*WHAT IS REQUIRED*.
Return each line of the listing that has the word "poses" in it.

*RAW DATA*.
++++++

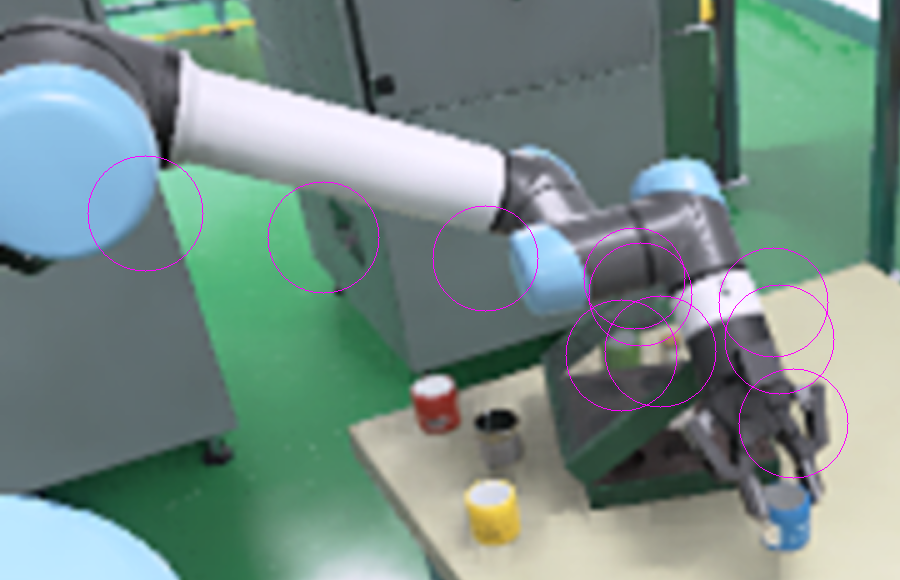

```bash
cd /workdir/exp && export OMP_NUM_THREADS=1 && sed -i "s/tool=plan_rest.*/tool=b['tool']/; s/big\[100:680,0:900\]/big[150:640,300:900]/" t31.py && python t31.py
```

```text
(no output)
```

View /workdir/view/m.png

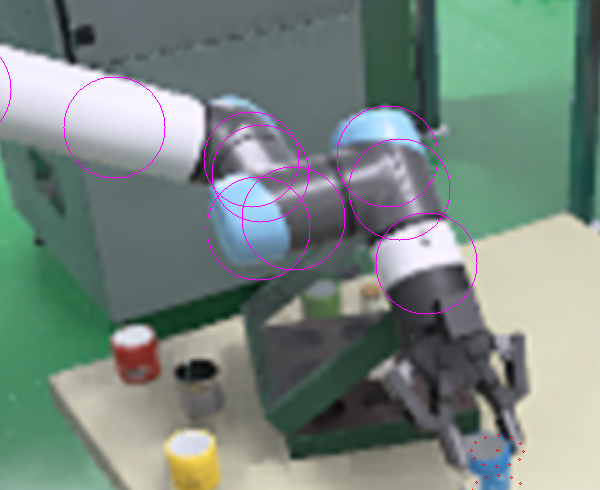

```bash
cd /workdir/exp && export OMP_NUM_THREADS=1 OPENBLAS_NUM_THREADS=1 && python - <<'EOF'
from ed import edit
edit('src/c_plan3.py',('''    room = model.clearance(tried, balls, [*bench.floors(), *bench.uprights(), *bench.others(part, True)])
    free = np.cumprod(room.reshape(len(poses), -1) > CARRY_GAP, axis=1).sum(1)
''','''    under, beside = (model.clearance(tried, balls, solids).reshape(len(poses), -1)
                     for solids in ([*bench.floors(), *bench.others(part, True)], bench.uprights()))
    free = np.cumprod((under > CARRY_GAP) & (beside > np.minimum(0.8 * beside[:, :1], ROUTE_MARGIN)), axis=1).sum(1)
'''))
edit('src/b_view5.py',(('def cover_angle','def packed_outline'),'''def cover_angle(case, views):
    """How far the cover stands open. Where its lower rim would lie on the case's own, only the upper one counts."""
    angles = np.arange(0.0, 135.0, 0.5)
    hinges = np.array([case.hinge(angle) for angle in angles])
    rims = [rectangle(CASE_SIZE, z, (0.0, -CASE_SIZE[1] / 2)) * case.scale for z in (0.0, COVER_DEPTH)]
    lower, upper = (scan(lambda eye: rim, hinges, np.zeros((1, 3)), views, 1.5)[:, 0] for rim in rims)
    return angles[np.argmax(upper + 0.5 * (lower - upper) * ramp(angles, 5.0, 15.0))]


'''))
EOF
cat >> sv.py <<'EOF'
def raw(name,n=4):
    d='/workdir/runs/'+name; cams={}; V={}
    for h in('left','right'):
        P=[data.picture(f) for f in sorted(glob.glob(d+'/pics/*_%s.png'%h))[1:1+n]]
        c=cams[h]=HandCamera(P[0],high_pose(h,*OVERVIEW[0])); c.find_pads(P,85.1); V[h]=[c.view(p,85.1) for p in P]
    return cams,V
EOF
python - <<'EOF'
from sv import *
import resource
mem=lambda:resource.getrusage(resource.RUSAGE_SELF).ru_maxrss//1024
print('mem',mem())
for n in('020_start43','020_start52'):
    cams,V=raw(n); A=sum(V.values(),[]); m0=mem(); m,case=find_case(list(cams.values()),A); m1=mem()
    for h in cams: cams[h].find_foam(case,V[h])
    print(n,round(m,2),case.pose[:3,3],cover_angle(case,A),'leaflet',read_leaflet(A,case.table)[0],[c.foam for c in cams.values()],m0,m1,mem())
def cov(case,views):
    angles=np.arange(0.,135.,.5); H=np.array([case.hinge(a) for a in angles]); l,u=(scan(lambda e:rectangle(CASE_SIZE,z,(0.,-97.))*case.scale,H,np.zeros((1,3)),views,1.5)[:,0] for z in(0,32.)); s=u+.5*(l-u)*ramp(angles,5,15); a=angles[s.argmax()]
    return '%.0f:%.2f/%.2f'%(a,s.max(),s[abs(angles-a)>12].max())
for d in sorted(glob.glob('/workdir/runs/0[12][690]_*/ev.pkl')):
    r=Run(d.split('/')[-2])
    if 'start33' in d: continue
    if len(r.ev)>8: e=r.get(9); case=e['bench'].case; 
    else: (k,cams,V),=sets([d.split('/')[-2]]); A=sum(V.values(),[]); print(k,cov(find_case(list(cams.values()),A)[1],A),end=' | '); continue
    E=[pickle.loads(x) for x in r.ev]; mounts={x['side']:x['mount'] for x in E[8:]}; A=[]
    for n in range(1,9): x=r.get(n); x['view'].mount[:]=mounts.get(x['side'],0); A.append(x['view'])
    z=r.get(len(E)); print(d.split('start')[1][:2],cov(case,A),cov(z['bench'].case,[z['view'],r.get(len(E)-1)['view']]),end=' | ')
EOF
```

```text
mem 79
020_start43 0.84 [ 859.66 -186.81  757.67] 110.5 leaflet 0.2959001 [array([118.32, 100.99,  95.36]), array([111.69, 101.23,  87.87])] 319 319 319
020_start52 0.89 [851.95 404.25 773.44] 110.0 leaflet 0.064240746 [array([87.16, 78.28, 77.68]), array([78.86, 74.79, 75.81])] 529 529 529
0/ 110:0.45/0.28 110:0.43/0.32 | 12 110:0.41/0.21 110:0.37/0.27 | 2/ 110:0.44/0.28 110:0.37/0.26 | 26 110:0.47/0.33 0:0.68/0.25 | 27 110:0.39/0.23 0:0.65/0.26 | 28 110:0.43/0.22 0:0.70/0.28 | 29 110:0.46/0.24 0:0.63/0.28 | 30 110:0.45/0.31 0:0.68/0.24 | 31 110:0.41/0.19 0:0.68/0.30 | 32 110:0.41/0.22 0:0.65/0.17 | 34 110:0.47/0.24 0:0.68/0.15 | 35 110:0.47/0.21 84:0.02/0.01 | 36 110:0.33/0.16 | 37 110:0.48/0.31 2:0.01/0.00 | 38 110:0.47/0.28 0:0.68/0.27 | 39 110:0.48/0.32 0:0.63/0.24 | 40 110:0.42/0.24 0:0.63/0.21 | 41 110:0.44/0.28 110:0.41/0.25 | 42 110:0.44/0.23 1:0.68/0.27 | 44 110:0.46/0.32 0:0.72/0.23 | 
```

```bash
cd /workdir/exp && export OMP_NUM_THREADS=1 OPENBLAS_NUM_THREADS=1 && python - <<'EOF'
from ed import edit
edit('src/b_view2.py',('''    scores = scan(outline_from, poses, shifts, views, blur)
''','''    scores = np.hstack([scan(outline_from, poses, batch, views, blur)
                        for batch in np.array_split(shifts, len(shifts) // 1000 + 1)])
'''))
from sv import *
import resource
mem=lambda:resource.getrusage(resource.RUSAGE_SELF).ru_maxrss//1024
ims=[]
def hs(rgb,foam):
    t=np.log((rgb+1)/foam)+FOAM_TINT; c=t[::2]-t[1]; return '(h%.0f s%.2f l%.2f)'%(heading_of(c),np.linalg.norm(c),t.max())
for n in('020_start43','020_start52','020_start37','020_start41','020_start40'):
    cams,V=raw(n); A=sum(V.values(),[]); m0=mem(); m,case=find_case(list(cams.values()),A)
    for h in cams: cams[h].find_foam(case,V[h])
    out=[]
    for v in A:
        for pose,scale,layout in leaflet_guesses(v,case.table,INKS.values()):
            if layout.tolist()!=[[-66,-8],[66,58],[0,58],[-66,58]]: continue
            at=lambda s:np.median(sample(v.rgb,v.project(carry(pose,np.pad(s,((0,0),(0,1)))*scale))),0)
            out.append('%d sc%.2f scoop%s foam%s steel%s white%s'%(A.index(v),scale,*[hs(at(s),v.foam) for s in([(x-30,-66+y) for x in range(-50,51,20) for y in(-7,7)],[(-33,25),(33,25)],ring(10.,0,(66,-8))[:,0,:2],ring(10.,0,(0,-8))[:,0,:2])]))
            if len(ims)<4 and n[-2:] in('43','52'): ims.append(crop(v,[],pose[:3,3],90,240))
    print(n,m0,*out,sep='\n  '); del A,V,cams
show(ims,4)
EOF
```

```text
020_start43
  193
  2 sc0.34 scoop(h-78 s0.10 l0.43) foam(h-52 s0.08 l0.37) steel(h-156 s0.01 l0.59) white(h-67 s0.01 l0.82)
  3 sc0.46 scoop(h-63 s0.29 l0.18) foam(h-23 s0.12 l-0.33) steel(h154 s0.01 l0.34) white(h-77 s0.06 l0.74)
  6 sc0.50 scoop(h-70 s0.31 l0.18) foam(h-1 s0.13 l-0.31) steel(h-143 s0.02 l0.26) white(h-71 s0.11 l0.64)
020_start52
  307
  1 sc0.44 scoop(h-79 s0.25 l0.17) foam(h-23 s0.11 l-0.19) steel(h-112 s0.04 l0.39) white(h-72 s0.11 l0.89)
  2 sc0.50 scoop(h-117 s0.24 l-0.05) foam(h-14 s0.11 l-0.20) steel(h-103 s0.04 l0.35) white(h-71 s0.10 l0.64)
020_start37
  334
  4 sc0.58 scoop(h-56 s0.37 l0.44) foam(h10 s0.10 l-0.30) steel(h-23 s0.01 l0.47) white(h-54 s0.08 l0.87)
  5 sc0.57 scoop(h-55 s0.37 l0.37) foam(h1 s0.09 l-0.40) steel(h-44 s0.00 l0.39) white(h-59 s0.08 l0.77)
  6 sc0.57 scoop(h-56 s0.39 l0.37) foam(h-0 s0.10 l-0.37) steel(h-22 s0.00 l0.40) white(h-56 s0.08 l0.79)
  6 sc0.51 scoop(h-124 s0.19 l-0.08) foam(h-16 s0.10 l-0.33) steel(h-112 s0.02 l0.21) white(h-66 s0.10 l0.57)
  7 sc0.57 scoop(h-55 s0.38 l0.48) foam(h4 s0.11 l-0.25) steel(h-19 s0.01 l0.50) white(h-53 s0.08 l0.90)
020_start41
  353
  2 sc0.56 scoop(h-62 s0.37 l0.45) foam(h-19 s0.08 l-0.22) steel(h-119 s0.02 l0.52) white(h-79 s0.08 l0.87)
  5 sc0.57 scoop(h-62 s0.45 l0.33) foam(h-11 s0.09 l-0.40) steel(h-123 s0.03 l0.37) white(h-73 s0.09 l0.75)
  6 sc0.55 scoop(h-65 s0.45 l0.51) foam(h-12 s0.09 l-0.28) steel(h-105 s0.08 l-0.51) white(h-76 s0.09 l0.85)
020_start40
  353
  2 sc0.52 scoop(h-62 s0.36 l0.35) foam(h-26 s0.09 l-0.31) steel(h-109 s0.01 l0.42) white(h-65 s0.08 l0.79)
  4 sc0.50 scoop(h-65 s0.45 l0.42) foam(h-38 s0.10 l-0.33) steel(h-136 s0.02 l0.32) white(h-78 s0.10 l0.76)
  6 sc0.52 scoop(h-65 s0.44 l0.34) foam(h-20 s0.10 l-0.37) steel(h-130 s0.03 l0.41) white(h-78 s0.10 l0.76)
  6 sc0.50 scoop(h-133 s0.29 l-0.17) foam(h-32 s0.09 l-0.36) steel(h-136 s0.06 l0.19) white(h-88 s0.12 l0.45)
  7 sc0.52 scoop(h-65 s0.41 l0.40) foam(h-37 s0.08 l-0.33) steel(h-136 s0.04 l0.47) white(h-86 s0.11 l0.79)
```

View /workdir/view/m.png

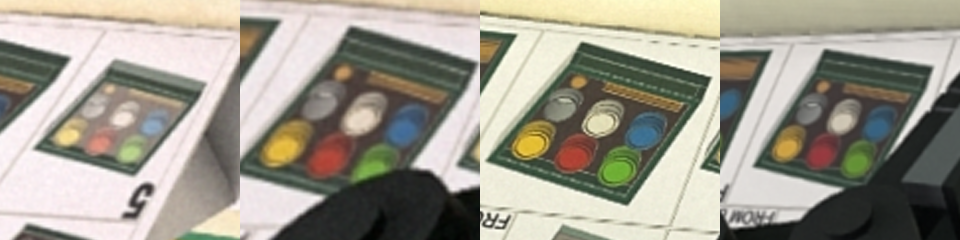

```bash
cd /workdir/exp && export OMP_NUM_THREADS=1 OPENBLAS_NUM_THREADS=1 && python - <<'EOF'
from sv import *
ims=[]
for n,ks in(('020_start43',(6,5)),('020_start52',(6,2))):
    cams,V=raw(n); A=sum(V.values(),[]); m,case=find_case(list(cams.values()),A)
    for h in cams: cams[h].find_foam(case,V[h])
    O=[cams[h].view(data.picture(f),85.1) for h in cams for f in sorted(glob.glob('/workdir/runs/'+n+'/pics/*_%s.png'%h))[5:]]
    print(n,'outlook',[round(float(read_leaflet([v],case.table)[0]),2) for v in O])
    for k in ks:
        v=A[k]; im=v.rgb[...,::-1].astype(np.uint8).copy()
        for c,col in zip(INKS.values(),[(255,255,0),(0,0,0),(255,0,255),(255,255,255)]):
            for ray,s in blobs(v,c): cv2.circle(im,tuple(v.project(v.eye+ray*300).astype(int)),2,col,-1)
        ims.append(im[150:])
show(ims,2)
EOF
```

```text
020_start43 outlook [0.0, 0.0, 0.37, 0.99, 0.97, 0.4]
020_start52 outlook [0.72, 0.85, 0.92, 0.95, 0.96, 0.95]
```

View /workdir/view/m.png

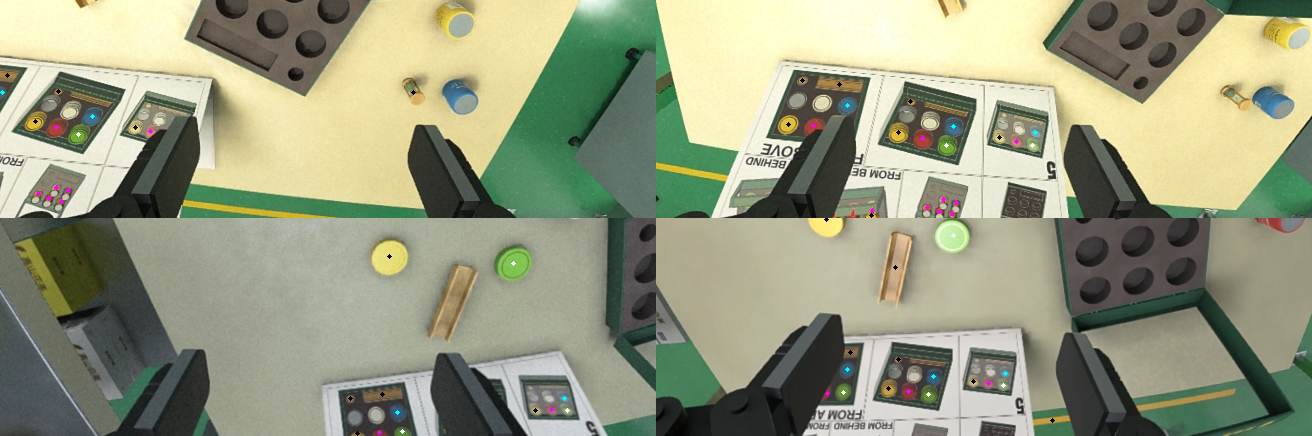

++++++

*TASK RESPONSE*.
    free = np.cumprod(room.reshape(len(poses), -1) > CARRY_GAP, axis=1).sum(1)
''','''    under, beside = (model.clearance(tried, balls, solids).reshape(len(poses), -1)
edit('src/b_view2.py',('''    scores = scan(outline_from, poses, shifts, views, blur)
''','''    scores = np.hstack([scan(outline_from, poses, batch, views, blur)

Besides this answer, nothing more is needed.